Menurutnya, kegiatan ini penting untuk mendorong kader agar terus membaca, membedah, dan memahami dokumen-dokumen fundamental partai. Hal itu dinilai krusial agar arah perjuangan tetap selaras dengan dinamika politik sekaligus kepentingan nasional dan kecintaan terhadap Negara Kesatuan Republik Indonesia.
Mengusung tema “Kokohkan Ideologi Partai, Tingkatkan Literasi, dan Perluas Wawasan Kebangsaan dan Kepartaian”, LCC ini tidak hanya menjadi ajang kompetisi, tetapi juga sarana pembinaan. Para peserta didorong untuk kembali menyelami Konsepsi Dasar Partai (KDP) sebagai pedoman dalam berpolitik dan kehidupan berbangsa.
Dalam paparannya, Baran menjelaskan bahwa KDP merupakan hasil penggalian prinsip Islam rahmatan lil ‘alamin yang diselaraskan dengan empat pilar kebangsaan, yakni Pancasila, Undang-Undang Dasar Negara Republik Indonesia 1945, Bhinneka Tunggal Ika, serta Negara Kesatuan Republik Indonesia. Ia menekankan bahwa pemahaman mendalam terhadap KDP menjadi syarat utama bagi Anggota Pelopor.
Penyelenggara menyebut kegiatan ini merupakan bagian dari pembinaan berkelanjutan guna membentuk kader yang berintegritas dan berkapasitas. Dengan penguatan ideologi dan jati diri partai, kader diharapkan mampu berkontribusi nyata dalam pembangunan daerah, khususnya di Kalimantan Tengah.
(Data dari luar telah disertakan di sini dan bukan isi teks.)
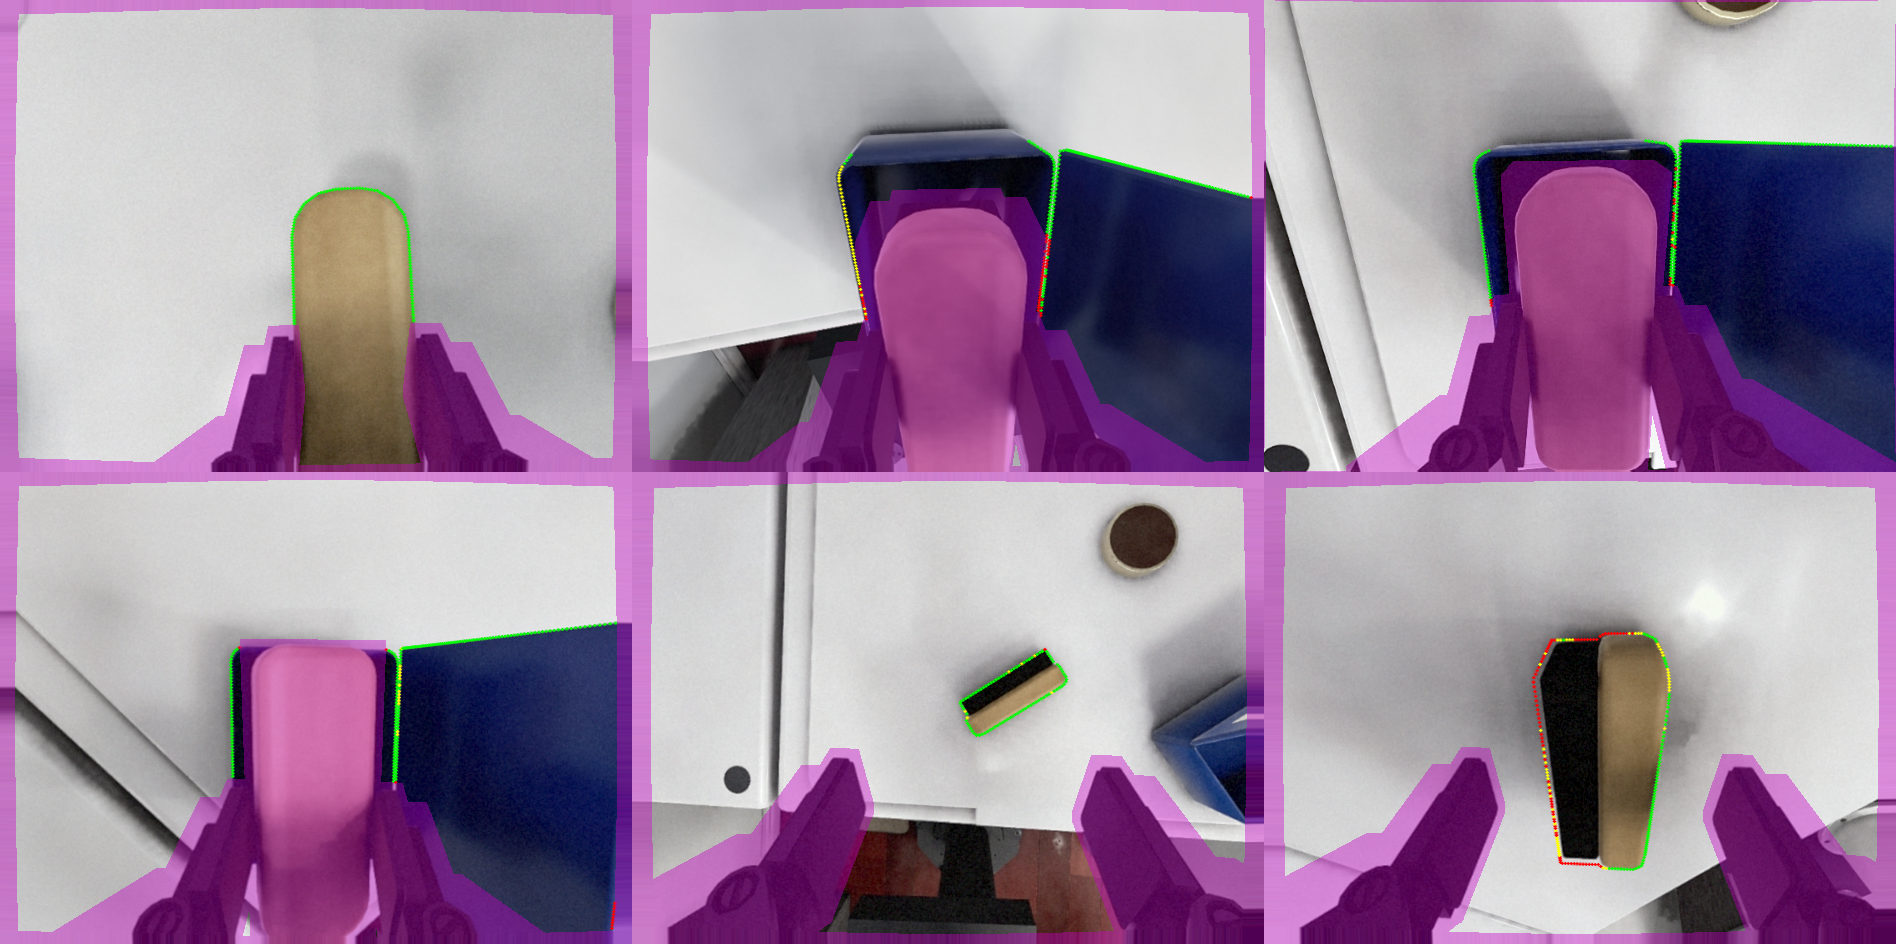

Sementara itu, hasil perlombaan menetapkan tim dari Kotawaringin Timur sebagai juara pertama dengan nilai 800, disusul Lamandau di posisi kedua dengan nilai 700, dan Palangka Raya di posisi ketiga dengan nilai 600. Kegiatan ini diharapkan menjadi momentum untuk terus memperkuat kualitas kader PKS di Bumi Tambun Bungai. (Ist)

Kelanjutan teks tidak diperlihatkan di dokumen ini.